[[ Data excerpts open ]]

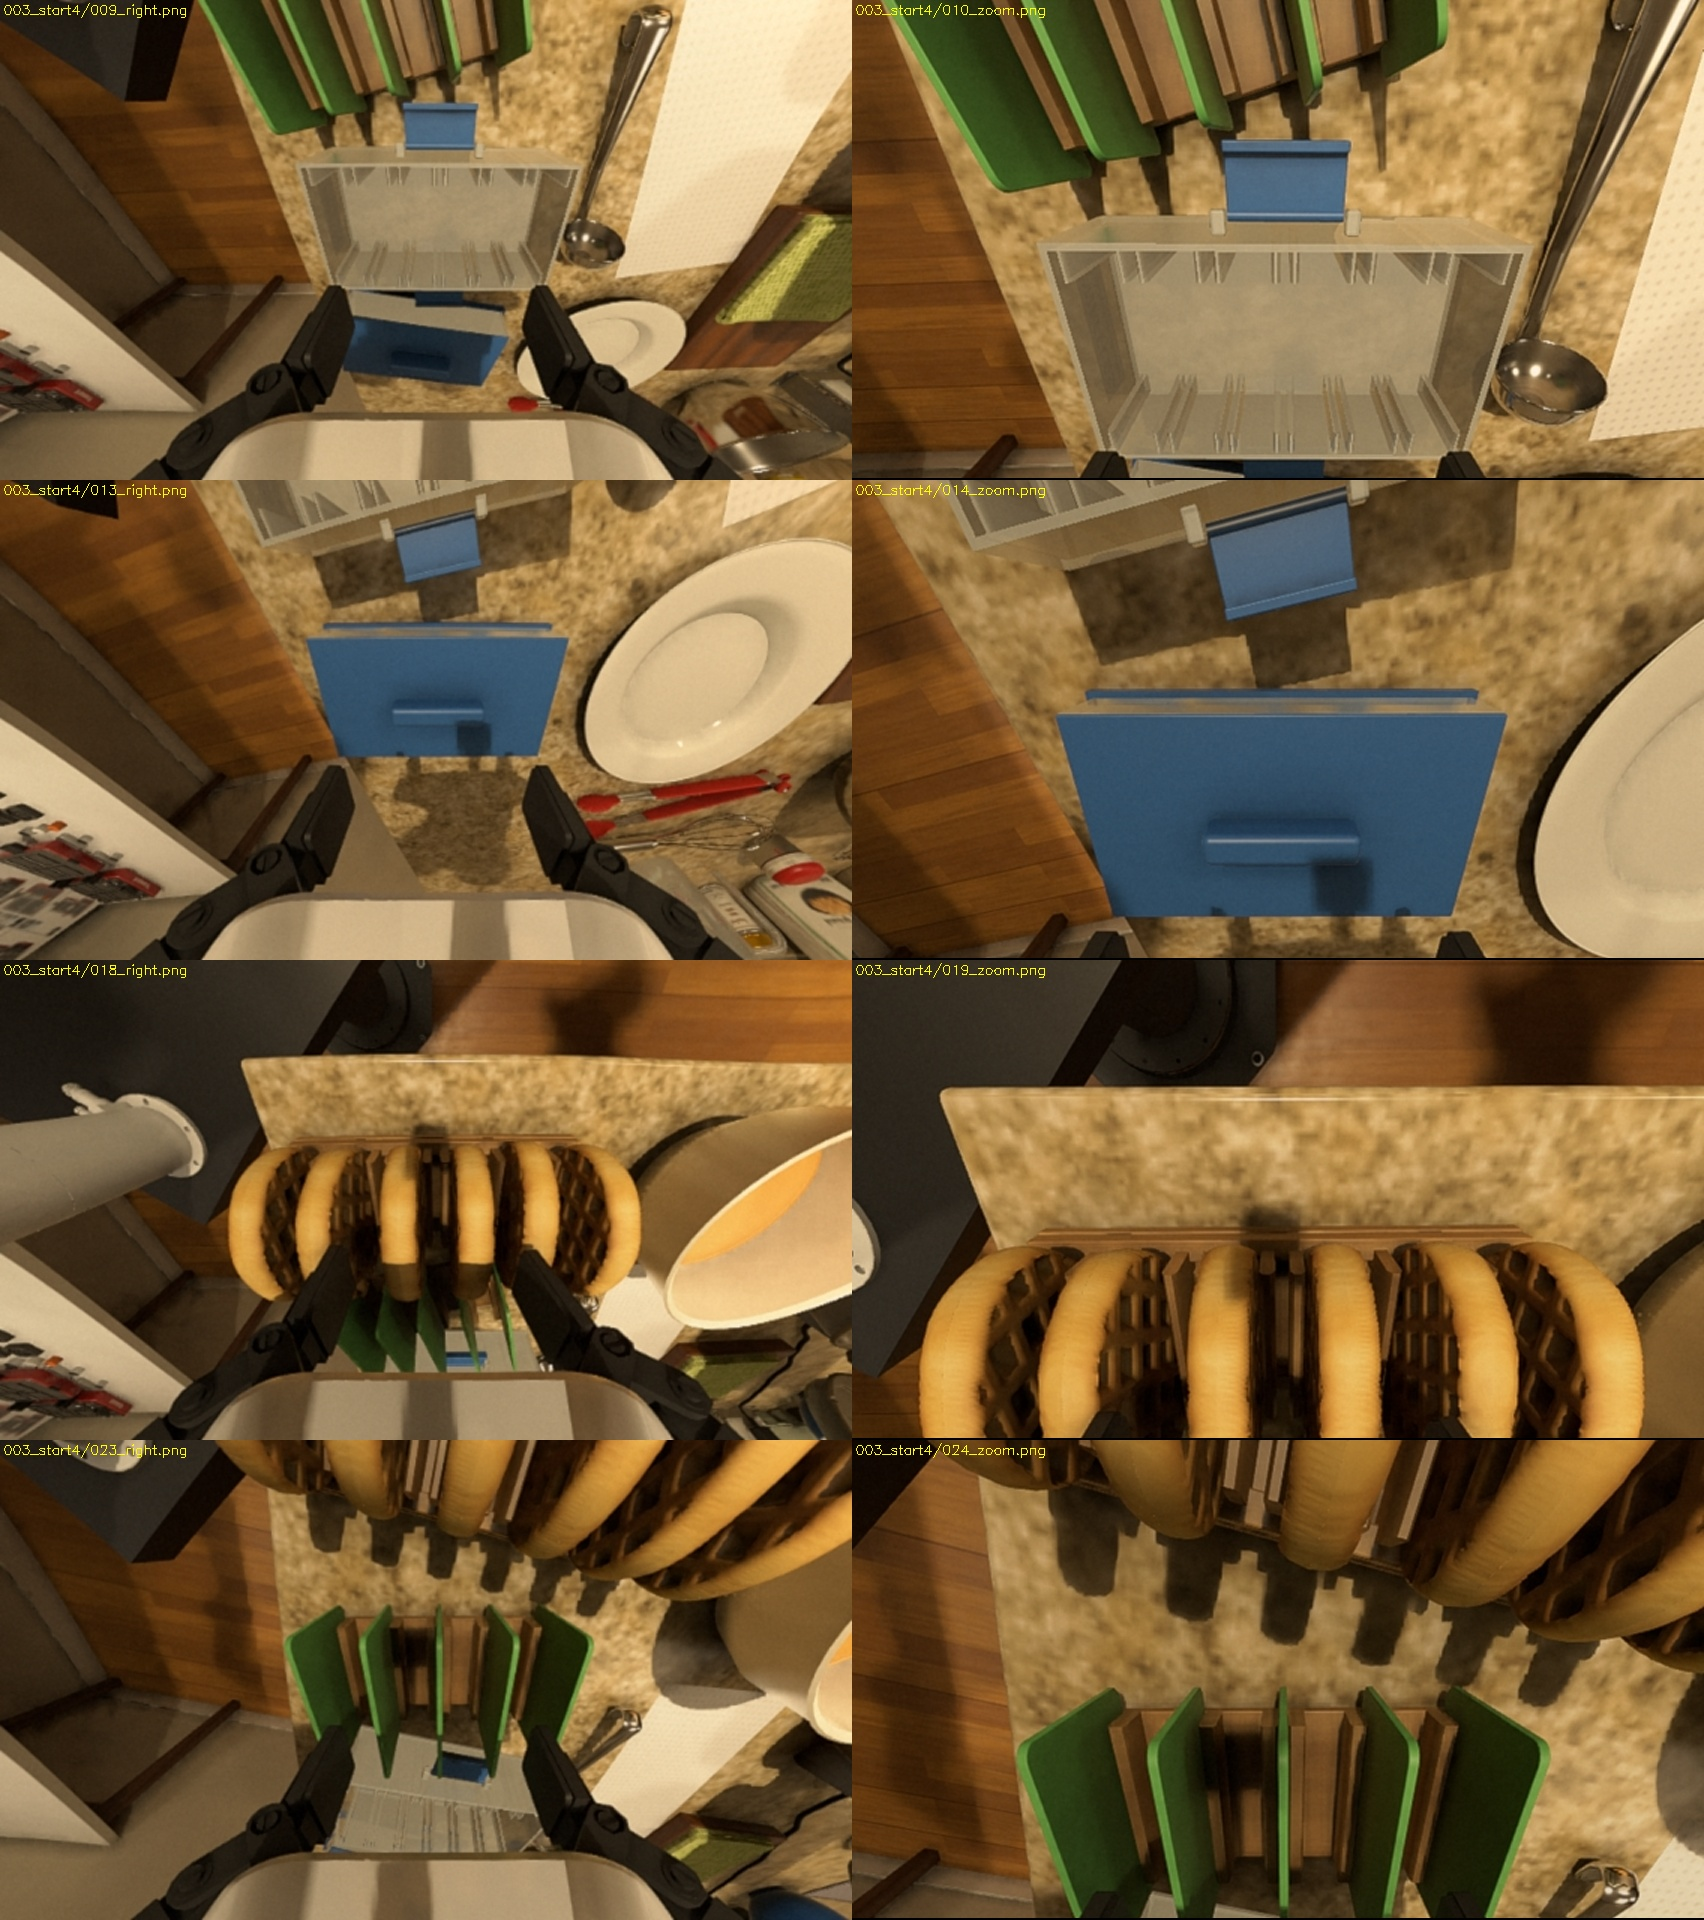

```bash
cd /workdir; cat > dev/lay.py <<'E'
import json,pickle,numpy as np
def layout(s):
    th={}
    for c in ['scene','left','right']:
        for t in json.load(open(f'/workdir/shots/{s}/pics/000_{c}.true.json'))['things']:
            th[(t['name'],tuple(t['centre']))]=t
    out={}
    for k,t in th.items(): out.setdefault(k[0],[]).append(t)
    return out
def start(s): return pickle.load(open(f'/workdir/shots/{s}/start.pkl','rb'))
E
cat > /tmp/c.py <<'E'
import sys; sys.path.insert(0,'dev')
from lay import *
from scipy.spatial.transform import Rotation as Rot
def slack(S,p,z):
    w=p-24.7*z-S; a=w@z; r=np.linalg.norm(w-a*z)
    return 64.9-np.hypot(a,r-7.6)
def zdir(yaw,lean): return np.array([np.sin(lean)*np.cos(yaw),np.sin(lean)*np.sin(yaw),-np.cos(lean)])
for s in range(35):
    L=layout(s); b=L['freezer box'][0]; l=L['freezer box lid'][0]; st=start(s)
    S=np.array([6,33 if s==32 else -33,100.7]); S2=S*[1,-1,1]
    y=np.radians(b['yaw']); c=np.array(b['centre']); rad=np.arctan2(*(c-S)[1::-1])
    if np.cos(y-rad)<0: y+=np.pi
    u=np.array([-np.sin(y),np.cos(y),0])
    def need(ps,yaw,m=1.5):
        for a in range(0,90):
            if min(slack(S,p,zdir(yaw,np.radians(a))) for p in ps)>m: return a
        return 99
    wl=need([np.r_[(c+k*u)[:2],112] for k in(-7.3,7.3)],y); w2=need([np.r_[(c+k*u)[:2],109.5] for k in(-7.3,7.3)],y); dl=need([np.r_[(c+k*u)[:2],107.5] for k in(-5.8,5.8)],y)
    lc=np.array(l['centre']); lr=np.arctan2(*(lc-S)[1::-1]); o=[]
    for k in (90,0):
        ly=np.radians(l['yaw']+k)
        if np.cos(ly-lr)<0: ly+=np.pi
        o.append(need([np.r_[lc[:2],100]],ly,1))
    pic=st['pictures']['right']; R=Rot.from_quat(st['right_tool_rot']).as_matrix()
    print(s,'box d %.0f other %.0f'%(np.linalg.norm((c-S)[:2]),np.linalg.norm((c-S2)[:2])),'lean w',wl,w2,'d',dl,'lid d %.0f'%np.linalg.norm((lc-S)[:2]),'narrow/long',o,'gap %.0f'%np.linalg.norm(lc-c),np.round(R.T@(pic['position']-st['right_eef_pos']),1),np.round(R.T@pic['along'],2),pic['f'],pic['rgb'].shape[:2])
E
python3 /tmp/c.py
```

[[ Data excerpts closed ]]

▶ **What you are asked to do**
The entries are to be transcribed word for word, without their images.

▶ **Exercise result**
```bash
cd /workdir; cat > dev/lay.py <<'E'
import json,pickle,numpy as np
def layout(s):
    th={}
    for c in ['scene','left','right']:
        for t in json.load(open(f'/workdir/shots/{s}/pics/000_{c}.true.json'))['things']:
            th[(t['name'],tuple(t['centre']))]=t
    out={}
    for k,t in th.items(): out.setdefault(k[0],[]).append(t)
    return out
def start(s): return pickle.load(open(f'/workdir/shots/{s}/start.pkl','rb'))
E
cat > /tmp/c.py <<'E'
import sys; sys.path.insert(0,'dev')
from lay import *
from scipy.spatial.transform import Rotation as Rot
def slack(S,p,z):
    w=p-24.7*z-S; a=w@z; r=np.linalg.norm(w-a*z)
    return 64.9-np.hypot(a,r-7.6)
def zdir(yaw,lean): return np.array([np.sin(lean)*np.cos(yaw),np.sin(lean)*np.sin(yaw),-np.cos(lean)])
for s in range(35):
    L=layout(s); b=L['freezer box'][0]; l=L['freezer box lid'][0]; st=start(s)
    S=np.array([6,33 if s==32 else -33,100.7]); S2=S*[1,-1,1]
    y=np.radians(b['yaw']); c=np.array(b['centre']); rad=np.arctan2(*(c-S)[1::-1])
    if np.cos(y-rad)<0: y+=np.pi
    u=np.array([-np.sin(y),np.cos(y),0])
    def need(ps,yaw,m=1.5):
        for a in range(0,90):
            if min(slack(S,p,zdir(yaw,np.radians(a))) for p in ps)>m: return a
        return 99
    wl=need([np.r_[(c+k*u)[:2],112] for k in(-7.3,7.3)],y); w2=need([np.r_[(c+k*u)[:2],109.5] for k in(-7.3,7.3)],y); dl=need([np.r_[(c+k*u)[:2],107.5] for k in(-5.8,5.8)],y)
    lc=np.array(l['centre']); lr=np.arctan2(*(lc-S)[1::-1]); o=[]
    for k in (90,0):
        ly=np.radians(l['yaw']+k)
        if np.cos(ly-lr)<0: ly+=np.pi
        o.append(need([np.r_[lc[:2],100]],ly,1))
    pic=st['pictures']['right']; R=Rot.from_quat(st['right_tool_rot']).as_matrix()
    print(s,'box d %.0f other %.0f'%(np.linalg.norm((c-S)[:2]),np.linalg.norm((c-S2)[:2])),'lean w',wl,w2,'d',dl,'lid d %.0f'%np.linalg.norm((lc-S)[:2]),'narrow/long',o,'gap %.0f'%np.linalg.norm(lc-c),np.round(R.T@(pic['position']-st['right_eef_pos']),1),np.round(R.T@pic['along'],2),pic['f'],pic['rgb'].shape[:2])
E
python3 /tmp/c.py
```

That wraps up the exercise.